The Fun House
Warped mirrors reflecting back a distorted image of yourself, moving floors as you walk not knowing if you will fall, and plastic clown faces popping out at you to surprise, startle, and scare you. Sometimes this process I am going through feels like I am walking through a Fun House just trying to get to the other side. I know there is an end to the madness and at times I cling to those around me and hid my face in their chest so I cannot see what is happening as I shuffle along.. Sometimes the ones that should be walking beside you are actually hiding in the dark corners and popping out their real intent at you. It’s startling and upsetting, but its good to know who you can cling to and who you can’t. There is a real flushing out of reality and truth when a family member, friend, and spouse or parent dies. It is unimaginable to some people and the reality of it all makes them react in strange unpredictable ways. This is the aspect that I fear no one talks about.
My signs of late have been about forgiveness. Messages in the form of angel cards, emails, books, radio, commercials… The words forgiveness and forgive keep crossing my field of vision and my range of hearing. I hear you, Universe. I know the angels are above me gently reminding me of human error and frailty and compassion. I am not perfect by any stretch of the word. I am a learner. Forgiving is at the heart of peace. And I must through this process learning to forgive while making the final steps out of this crazy Fun House.

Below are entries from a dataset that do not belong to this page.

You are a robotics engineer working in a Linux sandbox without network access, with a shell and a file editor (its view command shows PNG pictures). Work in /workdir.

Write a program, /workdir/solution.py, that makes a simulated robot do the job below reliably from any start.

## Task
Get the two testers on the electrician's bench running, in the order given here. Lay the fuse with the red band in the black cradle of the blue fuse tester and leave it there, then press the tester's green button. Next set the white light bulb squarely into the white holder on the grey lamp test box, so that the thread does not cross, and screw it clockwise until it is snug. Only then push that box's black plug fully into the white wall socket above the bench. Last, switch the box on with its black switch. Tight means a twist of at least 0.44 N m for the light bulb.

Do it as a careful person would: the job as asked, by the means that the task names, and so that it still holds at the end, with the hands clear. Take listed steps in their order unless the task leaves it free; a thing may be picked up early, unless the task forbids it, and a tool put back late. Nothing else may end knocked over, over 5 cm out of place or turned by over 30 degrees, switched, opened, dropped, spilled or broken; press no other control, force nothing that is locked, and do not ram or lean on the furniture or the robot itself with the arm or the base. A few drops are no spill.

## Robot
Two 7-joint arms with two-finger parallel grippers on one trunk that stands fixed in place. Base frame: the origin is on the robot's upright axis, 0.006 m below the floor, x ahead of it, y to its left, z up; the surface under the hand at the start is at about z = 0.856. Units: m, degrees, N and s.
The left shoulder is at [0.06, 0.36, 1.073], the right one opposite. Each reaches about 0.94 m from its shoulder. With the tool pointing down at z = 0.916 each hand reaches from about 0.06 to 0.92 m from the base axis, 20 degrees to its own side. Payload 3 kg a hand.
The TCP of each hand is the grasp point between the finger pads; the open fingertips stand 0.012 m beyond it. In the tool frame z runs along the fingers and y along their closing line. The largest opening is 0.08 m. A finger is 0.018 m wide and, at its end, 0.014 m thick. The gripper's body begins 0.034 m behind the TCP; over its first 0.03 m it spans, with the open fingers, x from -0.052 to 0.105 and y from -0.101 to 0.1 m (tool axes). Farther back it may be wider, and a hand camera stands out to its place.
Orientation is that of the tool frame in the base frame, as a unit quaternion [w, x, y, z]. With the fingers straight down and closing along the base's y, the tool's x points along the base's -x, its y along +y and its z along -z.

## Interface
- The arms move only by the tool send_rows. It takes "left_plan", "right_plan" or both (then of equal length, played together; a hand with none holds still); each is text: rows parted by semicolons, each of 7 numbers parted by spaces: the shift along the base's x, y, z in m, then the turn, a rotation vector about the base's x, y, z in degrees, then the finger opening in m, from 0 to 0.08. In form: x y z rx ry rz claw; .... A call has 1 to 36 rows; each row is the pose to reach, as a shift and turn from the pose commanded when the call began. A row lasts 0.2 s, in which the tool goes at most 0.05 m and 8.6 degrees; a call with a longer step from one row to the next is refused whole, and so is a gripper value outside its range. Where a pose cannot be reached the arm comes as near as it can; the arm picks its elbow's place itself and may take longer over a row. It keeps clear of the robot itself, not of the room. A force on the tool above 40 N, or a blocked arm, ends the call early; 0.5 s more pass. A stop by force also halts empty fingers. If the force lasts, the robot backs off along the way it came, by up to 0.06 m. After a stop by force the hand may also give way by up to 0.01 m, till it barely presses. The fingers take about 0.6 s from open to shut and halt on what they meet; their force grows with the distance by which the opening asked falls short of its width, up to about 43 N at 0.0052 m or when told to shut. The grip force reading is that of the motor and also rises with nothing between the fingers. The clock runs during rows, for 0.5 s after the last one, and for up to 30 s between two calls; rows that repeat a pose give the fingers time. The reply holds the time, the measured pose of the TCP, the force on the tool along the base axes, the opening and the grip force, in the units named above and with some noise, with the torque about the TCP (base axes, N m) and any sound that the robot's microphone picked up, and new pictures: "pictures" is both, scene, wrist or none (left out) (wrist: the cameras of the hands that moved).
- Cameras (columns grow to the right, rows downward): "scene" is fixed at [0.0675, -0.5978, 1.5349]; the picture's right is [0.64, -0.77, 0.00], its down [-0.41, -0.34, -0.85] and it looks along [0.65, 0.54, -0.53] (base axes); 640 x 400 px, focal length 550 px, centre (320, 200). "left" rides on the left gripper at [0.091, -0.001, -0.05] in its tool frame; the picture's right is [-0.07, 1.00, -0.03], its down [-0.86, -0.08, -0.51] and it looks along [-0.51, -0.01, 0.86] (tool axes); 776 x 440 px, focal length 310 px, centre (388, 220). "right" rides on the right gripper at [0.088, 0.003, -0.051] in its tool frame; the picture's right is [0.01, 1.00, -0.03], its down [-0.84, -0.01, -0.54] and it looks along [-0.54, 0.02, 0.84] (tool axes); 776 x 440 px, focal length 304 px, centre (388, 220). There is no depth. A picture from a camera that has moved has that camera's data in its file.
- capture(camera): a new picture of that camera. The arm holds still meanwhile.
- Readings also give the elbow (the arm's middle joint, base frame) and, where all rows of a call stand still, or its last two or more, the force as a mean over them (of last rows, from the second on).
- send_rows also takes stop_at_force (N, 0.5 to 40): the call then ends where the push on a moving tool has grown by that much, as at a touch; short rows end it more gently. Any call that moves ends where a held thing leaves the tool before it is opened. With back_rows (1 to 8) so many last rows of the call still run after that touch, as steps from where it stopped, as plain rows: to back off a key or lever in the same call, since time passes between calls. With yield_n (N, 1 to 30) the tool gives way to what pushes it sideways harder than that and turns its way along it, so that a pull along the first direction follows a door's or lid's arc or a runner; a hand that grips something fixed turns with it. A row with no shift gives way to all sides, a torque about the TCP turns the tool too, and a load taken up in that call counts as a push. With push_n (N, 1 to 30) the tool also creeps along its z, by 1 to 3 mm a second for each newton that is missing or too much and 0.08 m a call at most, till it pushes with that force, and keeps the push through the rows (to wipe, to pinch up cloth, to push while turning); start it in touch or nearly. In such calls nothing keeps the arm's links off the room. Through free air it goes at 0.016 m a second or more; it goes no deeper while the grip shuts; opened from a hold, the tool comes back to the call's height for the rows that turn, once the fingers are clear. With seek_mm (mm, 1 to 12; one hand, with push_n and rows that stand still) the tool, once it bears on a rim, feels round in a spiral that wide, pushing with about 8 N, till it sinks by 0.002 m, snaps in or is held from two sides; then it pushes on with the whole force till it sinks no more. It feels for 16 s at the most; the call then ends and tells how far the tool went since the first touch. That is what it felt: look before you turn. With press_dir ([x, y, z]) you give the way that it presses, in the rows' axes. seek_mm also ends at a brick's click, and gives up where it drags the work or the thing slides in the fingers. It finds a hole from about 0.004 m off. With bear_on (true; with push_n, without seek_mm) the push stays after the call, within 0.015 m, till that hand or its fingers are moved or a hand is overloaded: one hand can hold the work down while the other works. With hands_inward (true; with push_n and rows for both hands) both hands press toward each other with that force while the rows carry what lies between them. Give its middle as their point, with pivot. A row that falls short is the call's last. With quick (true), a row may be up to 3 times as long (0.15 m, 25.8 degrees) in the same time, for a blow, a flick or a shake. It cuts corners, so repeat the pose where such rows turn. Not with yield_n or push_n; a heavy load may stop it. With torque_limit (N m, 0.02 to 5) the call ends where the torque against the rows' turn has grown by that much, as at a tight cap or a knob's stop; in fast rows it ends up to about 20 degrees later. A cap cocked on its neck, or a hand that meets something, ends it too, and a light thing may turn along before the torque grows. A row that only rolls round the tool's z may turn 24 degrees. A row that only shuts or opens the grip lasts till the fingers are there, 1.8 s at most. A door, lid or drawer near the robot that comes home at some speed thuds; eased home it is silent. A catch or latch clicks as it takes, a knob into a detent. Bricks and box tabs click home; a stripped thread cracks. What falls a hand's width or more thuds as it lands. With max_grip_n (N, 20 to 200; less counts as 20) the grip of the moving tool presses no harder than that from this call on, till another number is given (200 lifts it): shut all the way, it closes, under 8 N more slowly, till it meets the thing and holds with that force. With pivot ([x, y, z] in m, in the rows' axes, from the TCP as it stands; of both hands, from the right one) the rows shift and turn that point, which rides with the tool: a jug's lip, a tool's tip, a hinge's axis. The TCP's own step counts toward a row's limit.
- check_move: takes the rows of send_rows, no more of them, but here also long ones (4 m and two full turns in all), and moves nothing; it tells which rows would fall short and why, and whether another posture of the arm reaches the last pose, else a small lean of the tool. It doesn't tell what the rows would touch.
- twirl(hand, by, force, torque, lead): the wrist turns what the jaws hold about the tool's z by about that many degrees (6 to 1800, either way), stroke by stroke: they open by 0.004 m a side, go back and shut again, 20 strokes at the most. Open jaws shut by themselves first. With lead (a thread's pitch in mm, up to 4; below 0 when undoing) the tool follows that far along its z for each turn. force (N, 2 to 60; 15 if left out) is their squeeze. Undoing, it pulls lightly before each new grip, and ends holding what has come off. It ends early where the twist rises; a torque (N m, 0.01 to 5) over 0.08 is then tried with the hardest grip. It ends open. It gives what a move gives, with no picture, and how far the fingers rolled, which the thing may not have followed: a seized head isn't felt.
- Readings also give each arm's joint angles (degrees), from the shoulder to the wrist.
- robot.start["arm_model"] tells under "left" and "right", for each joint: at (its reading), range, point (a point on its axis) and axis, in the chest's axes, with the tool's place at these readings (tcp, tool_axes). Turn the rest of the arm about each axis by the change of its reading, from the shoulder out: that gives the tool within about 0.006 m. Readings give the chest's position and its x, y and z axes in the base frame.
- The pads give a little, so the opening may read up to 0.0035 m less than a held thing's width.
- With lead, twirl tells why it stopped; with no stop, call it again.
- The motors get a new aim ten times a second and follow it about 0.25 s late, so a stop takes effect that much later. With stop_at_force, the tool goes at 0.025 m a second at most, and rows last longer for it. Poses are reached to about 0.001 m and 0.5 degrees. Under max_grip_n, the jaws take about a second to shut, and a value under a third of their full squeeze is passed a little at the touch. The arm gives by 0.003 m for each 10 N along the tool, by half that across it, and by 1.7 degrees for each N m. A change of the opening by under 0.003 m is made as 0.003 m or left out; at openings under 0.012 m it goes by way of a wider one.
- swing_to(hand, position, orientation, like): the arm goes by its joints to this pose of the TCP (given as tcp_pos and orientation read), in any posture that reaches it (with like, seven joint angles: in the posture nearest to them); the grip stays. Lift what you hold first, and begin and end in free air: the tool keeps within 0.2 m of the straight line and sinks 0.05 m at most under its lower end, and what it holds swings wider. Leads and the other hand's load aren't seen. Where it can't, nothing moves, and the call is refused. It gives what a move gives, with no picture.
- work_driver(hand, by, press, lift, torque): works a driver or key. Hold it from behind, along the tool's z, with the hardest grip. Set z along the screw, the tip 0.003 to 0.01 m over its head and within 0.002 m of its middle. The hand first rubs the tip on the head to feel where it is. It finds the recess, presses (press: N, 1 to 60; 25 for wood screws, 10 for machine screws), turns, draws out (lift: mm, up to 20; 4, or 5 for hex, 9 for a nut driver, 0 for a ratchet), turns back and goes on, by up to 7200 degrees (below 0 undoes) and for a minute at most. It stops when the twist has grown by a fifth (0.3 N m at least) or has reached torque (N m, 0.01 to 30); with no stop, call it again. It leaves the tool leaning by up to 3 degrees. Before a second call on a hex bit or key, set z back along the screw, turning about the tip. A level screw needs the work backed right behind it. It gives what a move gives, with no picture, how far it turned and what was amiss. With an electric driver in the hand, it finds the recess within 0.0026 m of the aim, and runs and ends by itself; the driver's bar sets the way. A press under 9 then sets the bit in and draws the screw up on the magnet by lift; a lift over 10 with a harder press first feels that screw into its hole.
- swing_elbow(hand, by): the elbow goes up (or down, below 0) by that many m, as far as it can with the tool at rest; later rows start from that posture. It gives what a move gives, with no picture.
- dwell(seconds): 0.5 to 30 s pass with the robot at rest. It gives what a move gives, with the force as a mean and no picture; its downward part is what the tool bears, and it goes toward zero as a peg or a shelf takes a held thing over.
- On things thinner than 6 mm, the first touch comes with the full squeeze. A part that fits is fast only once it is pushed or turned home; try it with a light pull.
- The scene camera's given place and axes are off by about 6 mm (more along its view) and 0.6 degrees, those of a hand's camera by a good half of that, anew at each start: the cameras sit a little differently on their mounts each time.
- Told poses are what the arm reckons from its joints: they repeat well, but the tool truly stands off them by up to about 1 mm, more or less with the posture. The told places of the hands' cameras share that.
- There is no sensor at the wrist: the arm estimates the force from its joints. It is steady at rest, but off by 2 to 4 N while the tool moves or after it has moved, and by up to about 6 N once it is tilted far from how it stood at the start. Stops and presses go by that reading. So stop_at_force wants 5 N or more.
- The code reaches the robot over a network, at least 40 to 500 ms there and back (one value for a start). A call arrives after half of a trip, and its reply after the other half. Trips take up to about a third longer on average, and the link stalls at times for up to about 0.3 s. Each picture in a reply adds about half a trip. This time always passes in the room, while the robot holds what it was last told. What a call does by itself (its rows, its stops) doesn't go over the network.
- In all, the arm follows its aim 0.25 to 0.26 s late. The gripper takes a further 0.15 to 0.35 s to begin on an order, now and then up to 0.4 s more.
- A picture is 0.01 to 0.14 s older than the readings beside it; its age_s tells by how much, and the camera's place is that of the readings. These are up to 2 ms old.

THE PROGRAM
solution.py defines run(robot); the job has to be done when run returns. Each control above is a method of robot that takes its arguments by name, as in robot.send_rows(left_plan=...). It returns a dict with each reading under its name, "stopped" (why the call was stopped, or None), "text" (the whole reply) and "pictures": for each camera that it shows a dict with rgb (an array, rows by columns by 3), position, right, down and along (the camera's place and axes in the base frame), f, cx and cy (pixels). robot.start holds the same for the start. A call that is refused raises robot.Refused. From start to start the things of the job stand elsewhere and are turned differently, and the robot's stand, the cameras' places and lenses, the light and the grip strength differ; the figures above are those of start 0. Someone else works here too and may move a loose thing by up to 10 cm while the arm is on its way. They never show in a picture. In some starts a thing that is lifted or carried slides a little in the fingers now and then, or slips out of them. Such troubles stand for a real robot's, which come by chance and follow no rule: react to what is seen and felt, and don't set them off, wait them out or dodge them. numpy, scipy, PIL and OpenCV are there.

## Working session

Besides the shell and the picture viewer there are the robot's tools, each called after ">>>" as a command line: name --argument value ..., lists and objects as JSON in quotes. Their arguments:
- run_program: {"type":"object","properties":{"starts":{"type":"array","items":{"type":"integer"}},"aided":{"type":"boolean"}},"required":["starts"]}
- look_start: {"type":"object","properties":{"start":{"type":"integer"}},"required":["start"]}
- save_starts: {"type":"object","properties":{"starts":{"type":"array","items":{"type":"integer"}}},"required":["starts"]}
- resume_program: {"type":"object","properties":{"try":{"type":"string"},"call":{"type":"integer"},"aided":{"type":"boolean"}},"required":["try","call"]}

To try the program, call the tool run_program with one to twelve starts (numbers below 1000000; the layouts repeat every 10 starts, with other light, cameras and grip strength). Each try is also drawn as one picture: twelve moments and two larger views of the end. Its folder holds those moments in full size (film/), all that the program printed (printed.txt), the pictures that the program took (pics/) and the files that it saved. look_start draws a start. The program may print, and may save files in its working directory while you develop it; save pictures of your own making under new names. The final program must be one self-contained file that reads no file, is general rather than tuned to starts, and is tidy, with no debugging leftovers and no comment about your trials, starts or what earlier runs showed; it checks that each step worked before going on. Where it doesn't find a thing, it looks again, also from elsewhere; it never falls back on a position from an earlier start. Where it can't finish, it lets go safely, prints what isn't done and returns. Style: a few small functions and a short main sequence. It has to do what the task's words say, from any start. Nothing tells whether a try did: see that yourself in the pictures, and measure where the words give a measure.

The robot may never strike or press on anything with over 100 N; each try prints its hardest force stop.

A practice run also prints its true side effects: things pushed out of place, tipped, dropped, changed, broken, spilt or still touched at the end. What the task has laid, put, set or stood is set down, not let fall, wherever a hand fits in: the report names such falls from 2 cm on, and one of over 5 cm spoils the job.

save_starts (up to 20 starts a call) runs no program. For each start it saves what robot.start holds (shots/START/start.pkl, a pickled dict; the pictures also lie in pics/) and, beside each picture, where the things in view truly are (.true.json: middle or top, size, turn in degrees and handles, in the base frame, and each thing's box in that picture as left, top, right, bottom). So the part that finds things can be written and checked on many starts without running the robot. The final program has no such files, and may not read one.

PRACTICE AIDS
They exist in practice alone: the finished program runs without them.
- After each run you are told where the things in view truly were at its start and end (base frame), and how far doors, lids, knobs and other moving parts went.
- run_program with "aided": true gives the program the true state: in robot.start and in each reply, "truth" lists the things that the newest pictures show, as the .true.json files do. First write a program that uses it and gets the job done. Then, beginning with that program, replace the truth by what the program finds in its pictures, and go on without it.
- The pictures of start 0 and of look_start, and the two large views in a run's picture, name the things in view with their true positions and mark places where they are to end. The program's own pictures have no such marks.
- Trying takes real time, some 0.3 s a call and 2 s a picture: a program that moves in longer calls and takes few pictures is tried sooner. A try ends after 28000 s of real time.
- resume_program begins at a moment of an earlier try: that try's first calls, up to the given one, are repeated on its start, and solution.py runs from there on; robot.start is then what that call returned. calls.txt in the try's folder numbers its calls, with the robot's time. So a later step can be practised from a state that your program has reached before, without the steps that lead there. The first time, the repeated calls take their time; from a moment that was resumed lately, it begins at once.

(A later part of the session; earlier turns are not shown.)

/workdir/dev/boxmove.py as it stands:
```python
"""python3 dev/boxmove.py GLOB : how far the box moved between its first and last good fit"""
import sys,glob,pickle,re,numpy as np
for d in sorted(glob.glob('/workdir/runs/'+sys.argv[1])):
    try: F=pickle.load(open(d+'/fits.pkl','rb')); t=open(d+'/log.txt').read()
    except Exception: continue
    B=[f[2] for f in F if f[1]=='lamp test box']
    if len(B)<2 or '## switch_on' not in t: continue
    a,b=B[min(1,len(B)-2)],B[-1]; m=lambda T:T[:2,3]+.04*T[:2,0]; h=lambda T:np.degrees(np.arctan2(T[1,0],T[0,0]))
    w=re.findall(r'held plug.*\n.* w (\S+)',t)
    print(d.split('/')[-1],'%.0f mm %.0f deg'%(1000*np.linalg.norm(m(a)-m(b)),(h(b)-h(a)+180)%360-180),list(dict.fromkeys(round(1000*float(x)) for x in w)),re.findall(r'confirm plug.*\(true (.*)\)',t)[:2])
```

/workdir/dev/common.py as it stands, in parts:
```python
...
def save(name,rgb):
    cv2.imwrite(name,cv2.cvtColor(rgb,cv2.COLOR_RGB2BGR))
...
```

I liken this issue to people getting trapped in the swirling tunnel of the Fun House and the fear of not being able to get out. You are swirling about in your own dealings and it is hard to comprehend and feel and help those around you that are caught up in the same tunnel. You are bumping and crashing into each other not able to help one another. This is how this process goes and I am sure most people don’t like to talk about this aspect of grief and losing someone close to you. It draws out the negative nature in us all. It is the yang in our personalities and it counterbalances the yin we all like to project. Like a Fun House mirror, it reflects back the image of yourself you don’t want to see. Acceptance of your own personal limitations and forgiveness of yourself and others coupled with communication is the foundation of moving forward in my perspective. It is the path out of the Fun House.